Referring to FIG. 2, in some embodiments, the display system 10 can include a plurality of sensing units 14. The sensing units 14 are arranged on the first power supply circuit 17. FIG. 2 takes the sensor units 14 connected to the source line S6 as an example to illustrate the working principle of the sensor unit 14. The number of sensing units 14 can be equal to the number of source lines, and each sensing unit 14 detects the voltage on the corresponding source line by obtaining the SENSE signal on the corresponding source line. Each sensing unit 14 also outputs a detection result signal OUT to the control unit 15, and the corresponding detection result is represented by the level state of the detection result signal OUT. The sensing unit 14 includes a voltage sensing element or a current sensing element. The voltage sensing element is used to detect whether a voltage of the first light source group 121 is greater than a preset voltage range. When the voltage sensing element detects that the voltage of the first light source group 121 is not within the preset voltage range, determining that the first light source group 121 is abnormal. The current sensing element is used to detect whether a current of the first light source group 121 is greater than a preset current range. When the current sensing element detects that the current of the first light source group 121 is not within the preset current range, determining that the first light source group 121 is abnormal. In some embodiments, the current sensing element includes resistance detection type sensing elements and magnetic field detection type sensing elements.

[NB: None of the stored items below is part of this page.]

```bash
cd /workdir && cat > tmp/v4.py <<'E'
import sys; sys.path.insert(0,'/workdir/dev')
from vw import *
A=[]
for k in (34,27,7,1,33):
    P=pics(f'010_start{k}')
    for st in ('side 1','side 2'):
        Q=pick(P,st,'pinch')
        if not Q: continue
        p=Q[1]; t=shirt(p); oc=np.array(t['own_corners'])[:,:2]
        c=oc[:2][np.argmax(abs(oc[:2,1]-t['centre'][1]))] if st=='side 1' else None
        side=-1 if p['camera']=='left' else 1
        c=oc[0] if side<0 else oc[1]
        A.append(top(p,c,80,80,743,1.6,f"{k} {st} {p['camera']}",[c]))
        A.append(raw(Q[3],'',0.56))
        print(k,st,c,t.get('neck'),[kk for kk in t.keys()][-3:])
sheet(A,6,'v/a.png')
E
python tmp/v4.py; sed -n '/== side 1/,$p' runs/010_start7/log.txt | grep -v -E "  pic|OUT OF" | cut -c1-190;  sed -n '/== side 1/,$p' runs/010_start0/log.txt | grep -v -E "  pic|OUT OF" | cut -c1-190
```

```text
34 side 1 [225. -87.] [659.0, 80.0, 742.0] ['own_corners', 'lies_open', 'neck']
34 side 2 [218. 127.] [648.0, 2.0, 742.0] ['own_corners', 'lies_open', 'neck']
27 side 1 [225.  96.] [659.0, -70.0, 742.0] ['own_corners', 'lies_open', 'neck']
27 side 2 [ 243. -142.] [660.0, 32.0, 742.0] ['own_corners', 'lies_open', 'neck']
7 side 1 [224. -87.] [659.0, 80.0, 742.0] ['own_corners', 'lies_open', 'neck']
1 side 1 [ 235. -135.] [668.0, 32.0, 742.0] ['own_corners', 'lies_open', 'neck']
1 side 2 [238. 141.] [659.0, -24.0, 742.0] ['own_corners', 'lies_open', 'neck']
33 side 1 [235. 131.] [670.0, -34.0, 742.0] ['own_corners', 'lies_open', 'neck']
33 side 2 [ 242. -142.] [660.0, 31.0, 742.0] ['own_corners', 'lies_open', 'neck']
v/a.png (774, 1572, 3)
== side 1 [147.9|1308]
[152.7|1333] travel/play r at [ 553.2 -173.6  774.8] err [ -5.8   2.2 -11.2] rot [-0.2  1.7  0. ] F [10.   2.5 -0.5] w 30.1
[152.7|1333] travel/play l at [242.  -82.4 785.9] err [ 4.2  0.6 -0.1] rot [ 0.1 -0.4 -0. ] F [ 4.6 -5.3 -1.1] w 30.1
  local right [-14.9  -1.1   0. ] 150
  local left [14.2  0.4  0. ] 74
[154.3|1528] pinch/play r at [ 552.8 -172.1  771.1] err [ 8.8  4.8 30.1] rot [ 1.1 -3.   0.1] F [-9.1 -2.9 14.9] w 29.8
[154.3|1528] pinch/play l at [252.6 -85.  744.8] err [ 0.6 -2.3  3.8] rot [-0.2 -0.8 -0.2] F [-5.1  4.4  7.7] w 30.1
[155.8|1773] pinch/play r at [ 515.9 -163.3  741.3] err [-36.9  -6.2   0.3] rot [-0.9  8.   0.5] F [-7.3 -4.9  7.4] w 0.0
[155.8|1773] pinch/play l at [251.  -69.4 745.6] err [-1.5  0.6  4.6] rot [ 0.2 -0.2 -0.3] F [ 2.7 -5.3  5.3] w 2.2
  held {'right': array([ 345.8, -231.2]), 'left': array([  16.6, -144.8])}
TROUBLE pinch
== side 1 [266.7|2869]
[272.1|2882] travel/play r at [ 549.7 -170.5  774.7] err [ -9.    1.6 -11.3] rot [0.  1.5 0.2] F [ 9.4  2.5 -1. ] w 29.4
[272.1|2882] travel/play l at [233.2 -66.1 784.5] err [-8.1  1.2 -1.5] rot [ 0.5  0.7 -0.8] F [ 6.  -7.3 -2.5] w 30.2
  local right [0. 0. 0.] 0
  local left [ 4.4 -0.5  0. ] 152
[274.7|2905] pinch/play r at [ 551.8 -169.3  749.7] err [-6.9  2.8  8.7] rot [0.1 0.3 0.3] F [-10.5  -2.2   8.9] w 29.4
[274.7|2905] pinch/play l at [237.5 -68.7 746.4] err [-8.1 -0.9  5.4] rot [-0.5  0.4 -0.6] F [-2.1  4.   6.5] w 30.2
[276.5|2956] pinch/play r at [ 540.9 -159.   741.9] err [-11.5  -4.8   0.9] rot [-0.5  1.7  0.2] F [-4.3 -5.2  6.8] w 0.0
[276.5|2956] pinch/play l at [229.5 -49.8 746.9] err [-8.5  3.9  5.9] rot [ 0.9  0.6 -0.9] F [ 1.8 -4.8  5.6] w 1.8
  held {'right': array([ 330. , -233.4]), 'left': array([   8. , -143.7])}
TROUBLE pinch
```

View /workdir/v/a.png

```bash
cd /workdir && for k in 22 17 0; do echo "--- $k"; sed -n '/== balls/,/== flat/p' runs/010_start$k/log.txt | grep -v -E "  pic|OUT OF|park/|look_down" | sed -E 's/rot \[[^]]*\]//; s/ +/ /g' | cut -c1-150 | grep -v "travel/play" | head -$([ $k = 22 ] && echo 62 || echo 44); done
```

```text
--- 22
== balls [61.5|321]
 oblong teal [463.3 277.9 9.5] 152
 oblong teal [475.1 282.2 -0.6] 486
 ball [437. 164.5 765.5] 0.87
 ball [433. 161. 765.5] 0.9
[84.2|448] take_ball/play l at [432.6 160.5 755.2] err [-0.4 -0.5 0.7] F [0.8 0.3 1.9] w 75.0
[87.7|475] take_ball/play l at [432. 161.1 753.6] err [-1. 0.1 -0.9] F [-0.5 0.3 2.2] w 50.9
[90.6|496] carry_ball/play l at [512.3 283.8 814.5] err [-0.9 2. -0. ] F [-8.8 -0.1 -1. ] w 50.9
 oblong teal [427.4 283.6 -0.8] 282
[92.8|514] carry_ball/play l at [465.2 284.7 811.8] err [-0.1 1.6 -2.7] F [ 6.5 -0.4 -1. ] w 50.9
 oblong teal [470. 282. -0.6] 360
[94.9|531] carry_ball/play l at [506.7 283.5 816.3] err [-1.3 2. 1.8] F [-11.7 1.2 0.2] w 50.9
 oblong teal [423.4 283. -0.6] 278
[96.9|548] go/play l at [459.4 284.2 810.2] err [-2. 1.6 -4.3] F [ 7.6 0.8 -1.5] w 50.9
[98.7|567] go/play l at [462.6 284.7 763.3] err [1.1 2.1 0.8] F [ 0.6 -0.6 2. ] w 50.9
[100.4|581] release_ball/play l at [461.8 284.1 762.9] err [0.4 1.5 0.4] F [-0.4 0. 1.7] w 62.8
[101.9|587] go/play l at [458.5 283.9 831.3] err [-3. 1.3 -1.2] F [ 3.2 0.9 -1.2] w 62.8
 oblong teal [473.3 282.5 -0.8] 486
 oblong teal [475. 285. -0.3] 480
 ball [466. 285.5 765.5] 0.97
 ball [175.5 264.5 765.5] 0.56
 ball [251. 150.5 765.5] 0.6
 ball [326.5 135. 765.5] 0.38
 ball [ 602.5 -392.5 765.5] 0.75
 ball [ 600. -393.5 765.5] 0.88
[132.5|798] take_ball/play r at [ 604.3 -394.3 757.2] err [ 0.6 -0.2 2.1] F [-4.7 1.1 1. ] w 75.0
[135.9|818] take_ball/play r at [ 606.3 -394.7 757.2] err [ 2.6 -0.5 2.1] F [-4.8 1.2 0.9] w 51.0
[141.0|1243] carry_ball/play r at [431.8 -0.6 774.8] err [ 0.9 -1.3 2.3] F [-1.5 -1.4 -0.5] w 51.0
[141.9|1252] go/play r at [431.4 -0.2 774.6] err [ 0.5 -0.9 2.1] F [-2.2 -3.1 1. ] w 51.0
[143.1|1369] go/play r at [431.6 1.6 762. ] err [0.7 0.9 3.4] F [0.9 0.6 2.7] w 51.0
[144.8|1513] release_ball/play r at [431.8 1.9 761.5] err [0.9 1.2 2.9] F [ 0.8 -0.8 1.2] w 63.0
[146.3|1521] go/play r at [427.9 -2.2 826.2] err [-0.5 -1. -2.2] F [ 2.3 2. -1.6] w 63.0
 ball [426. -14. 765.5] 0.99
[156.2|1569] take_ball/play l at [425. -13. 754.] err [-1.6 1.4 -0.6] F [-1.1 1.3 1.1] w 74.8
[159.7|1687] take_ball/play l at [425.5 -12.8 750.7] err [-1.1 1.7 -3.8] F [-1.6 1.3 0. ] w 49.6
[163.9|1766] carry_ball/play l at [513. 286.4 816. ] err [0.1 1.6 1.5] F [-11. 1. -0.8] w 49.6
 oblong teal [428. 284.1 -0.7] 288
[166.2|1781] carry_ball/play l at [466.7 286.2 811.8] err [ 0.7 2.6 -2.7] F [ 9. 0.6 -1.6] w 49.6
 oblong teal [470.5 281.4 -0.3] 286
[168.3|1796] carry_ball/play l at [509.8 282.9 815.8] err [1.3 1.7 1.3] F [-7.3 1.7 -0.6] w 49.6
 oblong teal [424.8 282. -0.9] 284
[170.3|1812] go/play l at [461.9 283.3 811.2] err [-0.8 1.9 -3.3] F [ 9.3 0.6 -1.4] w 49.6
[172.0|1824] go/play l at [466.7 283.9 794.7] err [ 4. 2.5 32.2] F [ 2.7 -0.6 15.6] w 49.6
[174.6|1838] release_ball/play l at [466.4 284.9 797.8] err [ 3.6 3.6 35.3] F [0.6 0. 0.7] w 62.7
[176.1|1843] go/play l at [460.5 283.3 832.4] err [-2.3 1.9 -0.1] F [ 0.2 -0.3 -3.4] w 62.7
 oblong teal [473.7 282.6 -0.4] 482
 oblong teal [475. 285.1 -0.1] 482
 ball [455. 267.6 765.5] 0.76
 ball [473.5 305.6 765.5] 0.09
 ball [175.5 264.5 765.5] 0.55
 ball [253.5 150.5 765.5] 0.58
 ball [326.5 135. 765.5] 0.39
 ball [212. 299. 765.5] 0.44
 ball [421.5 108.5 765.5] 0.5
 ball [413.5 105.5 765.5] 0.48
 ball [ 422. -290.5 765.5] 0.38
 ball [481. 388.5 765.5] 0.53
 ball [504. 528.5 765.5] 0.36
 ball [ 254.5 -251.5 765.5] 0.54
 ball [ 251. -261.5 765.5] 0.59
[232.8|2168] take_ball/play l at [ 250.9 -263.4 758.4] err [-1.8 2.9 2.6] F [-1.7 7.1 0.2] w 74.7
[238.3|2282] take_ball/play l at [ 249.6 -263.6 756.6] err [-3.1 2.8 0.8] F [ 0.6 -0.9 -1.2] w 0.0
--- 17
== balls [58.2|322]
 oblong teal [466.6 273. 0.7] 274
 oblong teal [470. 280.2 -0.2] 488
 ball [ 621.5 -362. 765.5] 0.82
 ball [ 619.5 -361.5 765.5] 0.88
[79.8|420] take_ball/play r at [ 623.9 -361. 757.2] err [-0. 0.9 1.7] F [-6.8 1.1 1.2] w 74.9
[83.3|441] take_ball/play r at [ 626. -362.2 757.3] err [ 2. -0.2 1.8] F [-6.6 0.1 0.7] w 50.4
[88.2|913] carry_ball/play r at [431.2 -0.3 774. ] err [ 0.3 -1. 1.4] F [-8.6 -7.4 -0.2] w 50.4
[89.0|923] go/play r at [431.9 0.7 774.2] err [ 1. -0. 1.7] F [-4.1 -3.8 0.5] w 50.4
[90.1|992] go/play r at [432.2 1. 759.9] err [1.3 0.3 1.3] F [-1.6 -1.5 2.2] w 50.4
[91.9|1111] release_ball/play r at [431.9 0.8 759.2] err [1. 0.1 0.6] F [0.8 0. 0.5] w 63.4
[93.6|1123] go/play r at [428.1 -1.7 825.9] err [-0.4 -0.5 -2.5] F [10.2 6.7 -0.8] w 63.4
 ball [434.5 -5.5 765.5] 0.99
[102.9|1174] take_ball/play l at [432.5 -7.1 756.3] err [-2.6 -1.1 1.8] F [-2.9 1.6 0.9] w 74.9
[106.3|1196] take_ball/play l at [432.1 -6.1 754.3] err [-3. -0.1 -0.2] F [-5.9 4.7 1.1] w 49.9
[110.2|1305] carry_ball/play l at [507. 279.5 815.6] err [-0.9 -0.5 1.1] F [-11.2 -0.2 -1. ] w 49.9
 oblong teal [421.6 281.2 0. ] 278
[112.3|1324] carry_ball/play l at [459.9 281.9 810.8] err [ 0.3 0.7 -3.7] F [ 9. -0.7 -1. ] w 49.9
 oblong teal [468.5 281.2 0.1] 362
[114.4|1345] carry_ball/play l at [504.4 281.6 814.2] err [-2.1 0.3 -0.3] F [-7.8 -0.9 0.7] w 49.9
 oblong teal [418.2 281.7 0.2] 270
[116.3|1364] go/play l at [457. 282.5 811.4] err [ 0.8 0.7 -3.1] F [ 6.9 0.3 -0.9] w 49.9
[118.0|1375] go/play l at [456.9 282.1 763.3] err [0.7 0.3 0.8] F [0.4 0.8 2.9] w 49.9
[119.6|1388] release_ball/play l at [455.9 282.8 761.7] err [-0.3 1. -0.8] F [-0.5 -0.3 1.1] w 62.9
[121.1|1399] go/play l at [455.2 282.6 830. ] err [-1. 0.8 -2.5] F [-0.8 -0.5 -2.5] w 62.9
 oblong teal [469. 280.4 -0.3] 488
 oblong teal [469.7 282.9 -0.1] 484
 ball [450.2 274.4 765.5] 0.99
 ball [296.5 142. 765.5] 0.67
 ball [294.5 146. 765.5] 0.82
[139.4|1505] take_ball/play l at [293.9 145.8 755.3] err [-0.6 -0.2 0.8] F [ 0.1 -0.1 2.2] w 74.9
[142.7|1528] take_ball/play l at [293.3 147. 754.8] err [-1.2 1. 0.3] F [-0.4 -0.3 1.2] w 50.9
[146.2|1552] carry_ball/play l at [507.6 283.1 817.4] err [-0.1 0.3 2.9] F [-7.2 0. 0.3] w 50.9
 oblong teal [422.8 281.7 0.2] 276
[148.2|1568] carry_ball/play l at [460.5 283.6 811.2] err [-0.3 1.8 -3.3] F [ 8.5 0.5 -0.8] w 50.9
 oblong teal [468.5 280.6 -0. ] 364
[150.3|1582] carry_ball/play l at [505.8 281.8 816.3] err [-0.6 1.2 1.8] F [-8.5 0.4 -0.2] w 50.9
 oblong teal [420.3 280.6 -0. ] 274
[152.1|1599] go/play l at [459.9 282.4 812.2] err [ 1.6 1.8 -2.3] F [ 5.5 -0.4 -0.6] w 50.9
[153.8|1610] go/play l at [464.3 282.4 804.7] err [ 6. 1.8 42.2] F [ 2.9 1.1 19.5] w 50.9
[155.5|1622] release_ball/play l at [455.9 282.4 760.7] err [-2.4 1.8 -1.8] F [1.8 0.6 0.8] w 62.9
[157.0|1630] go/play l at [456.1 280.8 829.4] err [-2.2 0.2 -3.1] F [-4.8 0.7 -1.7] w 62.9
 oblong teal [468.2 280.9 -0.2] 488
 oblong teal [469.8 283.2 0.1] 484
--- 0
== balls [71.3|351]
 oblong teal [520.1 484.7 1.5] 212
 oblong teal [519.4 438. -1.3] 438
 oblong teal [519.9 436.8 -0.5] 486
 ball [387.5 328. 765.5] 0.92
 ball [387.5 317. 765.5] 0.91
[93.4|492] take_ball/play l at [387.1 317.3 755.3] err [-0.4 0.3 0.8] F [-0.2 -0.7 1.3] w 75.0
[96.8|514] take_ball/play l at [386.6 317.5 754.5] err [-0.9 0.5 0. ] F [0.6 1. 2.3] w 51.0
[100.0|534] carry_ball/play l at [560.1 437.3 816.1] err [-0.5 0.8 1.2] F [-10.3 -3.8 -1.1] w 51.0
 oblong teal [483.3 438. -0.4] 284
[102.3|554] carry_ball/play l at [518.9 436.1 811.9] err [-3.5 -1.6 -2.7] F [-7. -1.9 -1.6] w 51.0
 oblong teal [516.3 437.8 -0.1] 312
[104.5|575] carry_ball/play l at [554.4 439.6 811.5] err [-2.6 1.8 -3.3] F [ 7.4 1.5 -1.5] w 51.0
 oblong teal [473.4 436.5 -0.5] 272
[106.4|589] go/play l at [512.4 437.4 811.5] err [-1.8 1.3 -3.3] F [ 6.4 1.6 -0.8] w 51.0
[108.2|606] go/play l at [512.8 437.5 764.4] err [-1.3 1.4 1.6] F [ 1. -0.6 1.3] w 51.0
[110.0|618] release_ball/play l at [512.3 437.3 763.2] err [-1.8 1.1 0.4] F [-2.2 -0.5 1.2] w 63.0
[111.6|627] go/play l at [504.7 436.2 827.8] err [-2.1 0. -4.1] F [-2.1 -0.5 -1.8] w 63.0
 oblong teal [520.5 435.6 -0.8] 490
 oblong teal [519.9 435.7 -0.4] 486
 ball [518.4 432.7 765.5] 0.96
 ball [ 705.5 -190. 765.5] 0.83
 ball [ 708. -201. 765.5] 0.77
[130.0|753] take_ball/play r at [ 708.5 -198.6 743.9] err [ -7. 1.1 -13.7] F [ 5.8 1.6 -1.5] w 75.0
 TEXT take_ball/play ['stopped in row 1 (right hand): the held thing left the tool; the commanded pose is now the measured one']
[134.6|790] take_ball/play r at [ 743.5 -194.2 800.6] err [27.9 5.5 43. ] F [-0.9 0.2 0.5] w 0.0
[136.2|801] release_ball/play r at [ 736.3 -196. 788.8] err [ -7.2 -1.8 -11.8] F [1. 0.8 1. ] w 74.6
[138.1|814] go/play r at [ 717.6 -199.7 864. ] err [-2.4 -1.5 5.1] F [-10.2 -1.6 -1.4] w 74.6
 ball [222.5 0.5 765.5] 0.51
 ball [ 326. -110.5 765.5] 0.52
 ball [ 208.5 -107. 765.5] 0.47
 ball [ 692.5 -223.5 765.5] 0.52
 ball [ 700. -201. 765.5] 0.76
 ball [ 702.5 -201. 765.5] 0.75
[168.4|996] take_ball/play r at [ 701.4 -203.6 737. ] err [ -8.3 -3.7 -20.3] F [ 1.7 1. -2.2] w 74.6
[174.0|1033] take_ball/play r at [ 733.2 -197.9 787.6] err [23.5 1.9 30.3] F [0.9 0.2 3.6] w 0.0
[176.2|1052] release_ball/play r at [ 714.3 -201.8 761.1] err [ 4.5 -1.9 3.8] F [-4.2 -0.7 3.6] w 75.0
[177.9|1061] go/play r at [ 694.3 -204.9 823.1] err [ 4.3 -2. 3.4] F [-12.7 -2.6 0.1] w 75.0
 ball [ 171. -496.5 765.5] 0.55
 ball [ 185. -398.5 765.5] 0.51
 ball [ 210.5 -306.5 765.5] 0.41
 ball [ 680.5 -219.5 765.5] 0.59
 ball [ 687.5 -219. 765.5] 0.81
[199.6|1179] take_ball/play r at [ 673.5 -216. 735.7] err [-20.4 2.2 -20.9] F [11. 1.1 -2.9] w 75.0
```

For example, when the sensing unit 14 includes the current sensing element, when the voltage sensing element of the sensing unit 14 detects that the voltage of the SENSE signal obtained on the corresponding source line is greater than a preset voltage threshold, determining that the corresponding source line is abnormal or the first light source 1211 on this source line is abnormal. At this time, the sensing unit 14 outputs a detection result signal OUT with a high-level state to the control unit 15. In this way, the control unit 15 determines that the corresponding source line is abnormal based on the detection result signal OUT with the high-level state, and there may be a first light source 1211 that cannot emit light normally on this source line. Correspondingly, when the sensing unit 14 detects that the voltage of the SENSE signal obtained on the corresponding source line is less than or equal to the preset voltage threshold, determining that no abnormality has occurred on the corresponding source line. At this time, the sensing unit 14 outputs a detection result signal OUT with a low-level state to the control unit 15. In this way, the control unit 15 determines that the corresponding source line is in a normal state based on the detection result signal OUT with the low-level state.

This application does not impose restrictions on the method of determining the detection results by the signal SENSE. For example, in other embodiments, it can also be provided that when the sensing unit 14 detects that the voltage of the obtained signal SENSE on the corresponding source line is less than a first preset voltage threshold or greater than a second preset voltage threshold, determining that the corresponding source terminal line is abnormal or that there is an abnormal circuit on this source line. The second preset voltage threshold is greater than the first preset voltage threshold.

This application also does not impose restrictions on the method of determining the detection result by the level state of the detection result signal OUT. For example, in other embodiments, when the sensing unit 14 determines that the corresponding source line is abnormal or there is an abnormal loop on that source line, the sensing unit 14 outputs the detection result signal OUT with a low level state to the control unit 15 at this time. In this way, the control unit 15 determines that the corresponding source line is abnormal based on the detection result signal OUT of the low level state, and there may be a first light source 1211 that cannot emit light normally on this source line.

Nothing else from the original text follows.